Ошеломленная известием, медсестра вернулась на Привокзальную улицу. Вместе с родителями Павла они стали рвать и сжигать в печи разные бумаги врача. Поспешно выбросили в туалет запасные части к радиоприемнику. С обыском могли нагрянуть каждую минуту. Уничтожив улики, Анна побежала в больницу, чтобы успеть предупредить об аресте Енюкова. Опытный подпольщик, предчувствуя недоброе и заметив, как Анна Борисова подает ему знаки из окна больницы, понял, что надо немедленно уходить. У калитки он лицом к лицу столкнулся с агентами полиции.

— Где найти здешнего завхоза? — спросил один из них, не зная в лицо Енюкова.

— Завхоз дома, находится дома, — не раздумывая, ответил Александр Ильич и, не оглядываясь, пошел прочь.

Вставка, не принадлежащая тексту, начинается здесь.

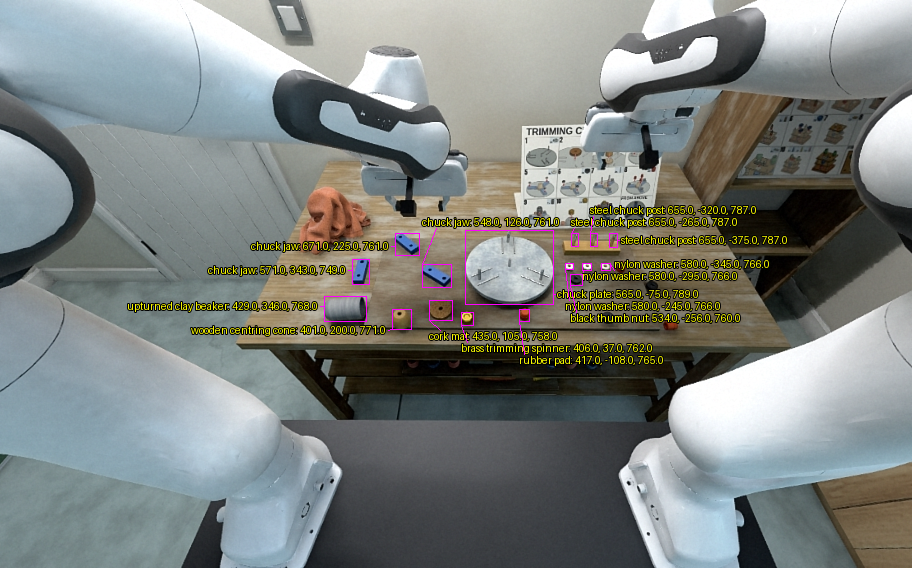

Укрывшись временно у надежных людей в деревне Пигарево, Енюков перебрался в Бочарово, где вначале его приютили на доме родителей Петра Тикунова, а затем переправили на конспиративную квартиру Василия Карповича Савина. В тайнике под печью в избе кузнеца он прожил двадцать суток. Затем связные из леса сопроводили его в партизанский отряд имени Чкалова. Там он стал комиссаром особой разведгруппы и сражался до полного освобождения Брянщины. В семейном архиве Александра Ильича хранится характеристика, выданная командованием партизанской бригады, действовавшей в числе других соединений в южном массиве Брянских лесов. Вот ее текст:

«А. И. Енюков, рождения 1912 года, русский, член ВКП(б) с 1939 года, образование среднее. До оккупации работал заведующим Бежицким горфинотделом Орловской области. В период захвата Комаричского района был направлен в тыл к немцам, где организовал подпольную антифашистскую группу, которая вела работу по разложению тыла противника путем выпуска антифашистских листовок, диверсий и провоцирования оккупационных властей и местных руководящих фашистских управлений. В ноябре 1942 года подпольная организация была предана провокатором, а тов. Енюкову удалось бежать в партизанский отряд, с которым он был ранее связан по подпольной работе. Находясь в партизанском отряде имени Чкалова, тов. Енюков А. И. нес службу политрука разведгруппы, неоднократно проникал в качестве разведчика в глубокий тыл противника, доставлял ценные сведения, участвовал во всех боевых операциях отряда, а также выполнял особые задания 4-го отдела У НКВД Орловской области… За период пребывания в отряде тов. Енюков А. И. проявил себя мужественным и отважным партизаном в борьбе с немецко-фашистскими оккупантами.